[Mesa-dev] _mesa_texstore_argb8888 with GL_RGBA -> GL_RGB
Tristan Schmelcher
tschmelcher at google.com
Wed May 4 11:22:09 PDT 2011
Interestingly I have just found out that this issue only happens after
the machine has done a suspend/resume. On a fresh boot prior to the
suspend/resume the performance is good. So I guess somehow the driver
is "forgetting" that it can take a faster path that doesn't go through
_mesa_texstore. Which means that it could easily be fixed in a later
version. But now that I have worked around the problem I probably
won't have time to delve any further.
In case anyone is interested, the affected machine is the Lenovo T410.
On 27 April 2011 07:39, Roland Scheidegger <sroland at vmware.com> wrote:
> Am 26.04.2011 19:35, schrieb Tristan Schmelcher:
>> On 26 April 2011 08:20, Roland Scheidegger <sroland at vmware.com> wrote:
>>> Am 26.04.2011 01:15, schrieb Tristan Schmelcher:
>>>> Hello,
>>>>
>>>> I have an OpenGL app where I'm writing video frames to textures.
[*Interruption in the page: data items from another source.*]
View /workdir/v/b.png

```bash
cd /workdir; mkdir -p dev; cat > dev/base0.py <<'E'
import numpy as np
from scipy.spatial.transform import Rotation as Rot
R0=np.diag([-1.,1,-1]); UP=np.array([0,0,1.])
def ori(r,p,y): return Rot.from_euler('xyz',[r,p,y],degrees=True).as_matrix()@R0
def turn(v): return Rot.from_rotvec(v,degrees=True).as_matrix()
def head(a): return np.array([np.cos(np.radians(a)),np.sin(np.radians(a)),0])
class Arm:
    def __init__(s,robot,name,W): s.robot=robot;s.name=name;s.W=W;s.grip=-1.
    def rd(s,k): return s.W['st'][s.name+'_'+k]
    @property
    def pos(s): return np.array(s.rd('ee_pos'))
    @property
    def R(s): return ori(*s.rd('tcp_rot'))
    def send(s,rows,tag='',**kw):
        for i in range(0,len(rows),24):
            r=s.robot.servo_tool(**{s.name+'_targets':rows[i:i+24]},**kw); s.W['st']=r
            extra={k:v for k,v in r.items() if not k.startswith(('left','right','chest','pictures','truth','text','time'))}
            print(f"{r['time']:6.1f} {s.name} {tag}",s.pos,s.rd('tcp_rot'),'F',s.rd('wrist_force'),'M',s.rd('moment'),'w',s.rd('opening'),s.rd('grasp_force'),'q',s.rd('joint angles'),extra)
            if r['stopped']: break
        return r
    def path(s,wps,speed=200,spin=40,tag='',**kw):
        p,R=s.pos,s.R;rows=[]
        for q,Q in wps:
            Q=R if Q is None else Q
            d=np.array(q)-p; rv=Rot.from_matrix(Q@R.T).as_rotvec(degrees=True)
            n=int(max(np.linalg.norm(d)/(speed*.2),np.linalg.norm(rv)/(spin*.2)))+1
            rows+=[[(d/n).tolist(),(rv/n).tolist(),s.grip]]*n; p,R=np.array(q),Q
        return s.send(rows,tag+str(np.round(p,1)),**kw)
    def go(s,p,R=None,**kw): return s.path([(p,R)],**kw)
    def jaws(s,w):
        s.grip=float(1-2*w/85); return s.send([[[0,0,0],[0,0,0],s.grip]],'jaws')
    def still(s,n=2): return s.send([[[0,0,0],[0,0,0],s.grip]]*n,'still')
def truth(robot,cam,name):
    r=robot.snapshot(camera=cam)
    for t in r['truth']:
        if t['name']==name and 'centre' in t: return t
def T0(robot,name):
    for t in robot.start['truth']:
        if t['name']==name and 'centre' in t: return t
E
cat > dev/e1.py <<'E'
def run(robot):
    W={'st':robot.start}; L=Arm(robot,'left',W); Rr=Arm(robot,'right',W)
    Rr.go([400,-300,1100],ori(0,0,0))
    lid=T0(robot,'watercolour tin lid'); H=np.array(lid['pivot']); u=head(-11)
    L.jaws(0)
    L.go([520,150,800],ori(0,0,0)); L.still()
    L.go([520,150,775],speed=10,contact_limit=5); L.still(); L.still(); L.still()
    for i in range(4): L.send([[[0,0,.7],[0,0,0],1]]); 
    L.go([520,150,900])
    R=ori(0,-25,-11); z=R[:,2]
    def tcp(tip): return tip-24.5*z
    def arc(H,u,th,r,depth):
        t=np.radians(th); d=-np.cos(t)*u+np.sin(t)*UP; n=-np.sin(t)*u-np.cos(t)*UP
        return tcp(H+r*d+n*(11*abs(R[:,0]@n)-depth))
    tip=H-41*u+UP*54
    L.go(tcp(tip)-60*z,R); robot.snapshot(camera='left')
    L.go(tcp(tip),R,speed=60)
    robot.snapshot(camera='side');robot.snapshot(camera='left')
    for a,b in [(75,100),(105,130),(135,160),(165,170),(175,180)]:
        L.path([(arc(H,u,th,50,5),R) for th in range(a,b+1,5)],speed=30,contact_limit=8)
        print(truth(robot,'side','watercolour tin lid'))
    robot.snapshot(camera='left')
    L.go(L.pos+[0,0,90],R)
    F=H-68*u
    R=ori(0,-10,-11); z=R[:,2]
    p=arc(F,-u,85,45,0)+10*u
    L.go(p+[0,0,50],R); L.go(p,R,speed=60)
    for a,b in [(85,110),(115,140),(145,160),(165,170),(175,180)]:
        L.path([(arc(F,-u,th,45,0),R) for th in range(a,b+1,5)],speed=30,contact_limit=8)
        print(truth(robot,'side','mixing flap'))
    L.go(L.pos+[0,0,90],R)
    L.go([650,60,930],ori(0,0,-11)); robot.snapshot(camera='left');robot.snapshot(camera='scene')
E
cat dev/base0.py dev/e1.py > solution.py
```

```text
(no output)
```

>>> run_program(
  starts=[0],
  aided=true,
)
The
>>>> video frames are semantically opaque but the alpha in the source
>>>> pixels is set to 0xff, so I have been using glTexImage2D with
>>>> format=GL_RGBA and internalFormat=GL_RGB to indicate that the input
>>>> has a valid alpha channel but that the OpenGL implementation could
>>>> discard it if it wanted to (e.g., if the hardware had native support
>>>> for GL_RGB which was faster than its GL_RGBA support, or something).
>>>>
>>>> This has worked well for me on most systems, but today I found that it
>>>> results in poor glTexSubImage2D() performance on an Intel IGDNG_M GPU
>>>> (i965-based) with MESA 7.7.1 (using Ubuntu Lucid). Because
>>>> internalFormat is GL_RGB instead of GL_RGBA, _mesa_texstore_argb8888
>>>> takes a slow path by using _mesa_swizzle_ubyte_image instead of
>>>> memcpy_texture.
>>>>
>>>> Wouldn't it make sense for _mesa_texstore_argb8888 to use
>>>> memcpy_texture in this case?
>>>>
>>>> Or maybe it is right to not do that since there is no way for it to
>>>> know that the alpha component in the input is already set to 0xff ...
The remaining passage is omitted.